Cloud computing is similar to what the tech industry has been calling “on-demand” or “utility” computing, terms used to describe the ability to tap into computing power on the Web with the same ease as plugging into an electric outlet in your home. But cloud computing is also different from the older concepts in a number of ways. One is scale. Google, Yahoo!, Microsoft, and Amazon.com have vast data centers full of tens of thousands of server computers, offering computing power of a magnitude never before available. Cloud computing is also more flexible. Clouds can be used not only to perform specific computing tasks, but also to handle wide swaths of the technologies companies need to run their operations. Then there’s efficiency: The servers are hooked to each other so they operate like a single large machine, so computing tasks large and small can be performed more quickly and cheaply than ever before. A key aspect of the new cloud data centers is the concept of “multitenancy.” Computing tasks being done for different individuals or companies are all handled on the same set of computers. As a result, more of the available computing power is being used at any given time.”

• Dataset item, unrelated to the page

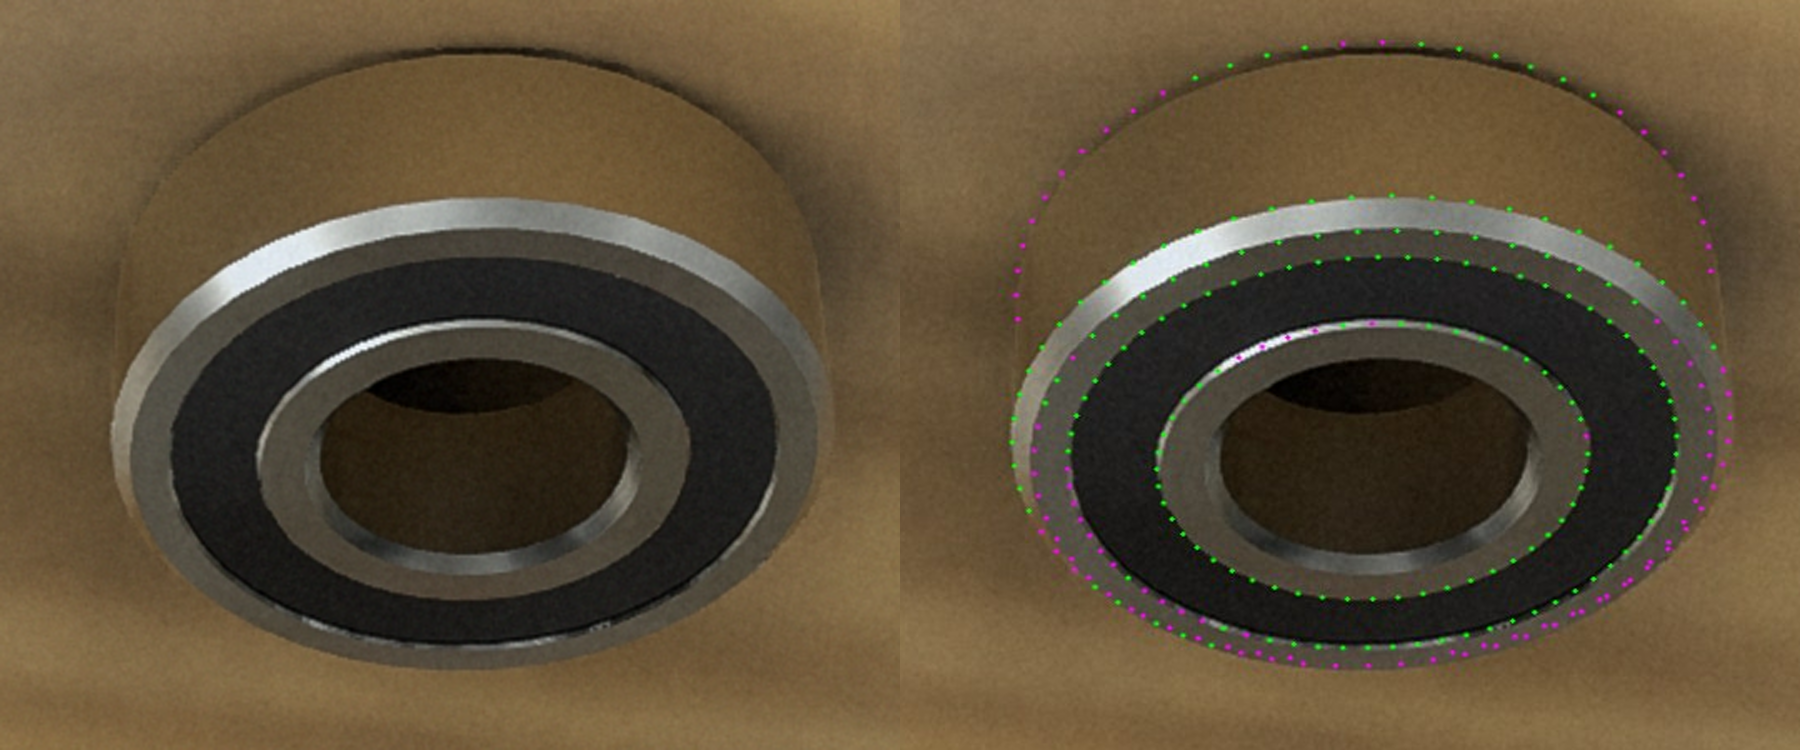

Clouds are on the horizon. I know very few data centers that host everything internally. Most, including my own, deliver a mixture of desktop applications, client-server applications, and hosted (e.g., cloud) web apps. The shift has an immediate impact on security planning. Information security architectures began with terminal-server applications and focused on strong perimeters. With apps moving to the desktops, the perimeter became a little wider and a little more porous. But we could still control the information, by restricting what data was on the desktops and using technologies like end-point security. In fact, one might argue that many of our controls today are based around restricting information to the data center and keeping it off the desktops. The next major shift, which we are already starting to see, is moving the information from data centers to third-party hosting providers. This is only going to accelerate as young people, weaned on MySpace and Gmail, join the workforce. Another accelerant which we may see in the next few years is another economic downturn. Both sociological and economical changes are moving the data from controlled perimeters to uncontrolled open spaces. The clouds on the horizon are coming nearer.
The open question is this: how do we build controls in an age of perimeter-less security?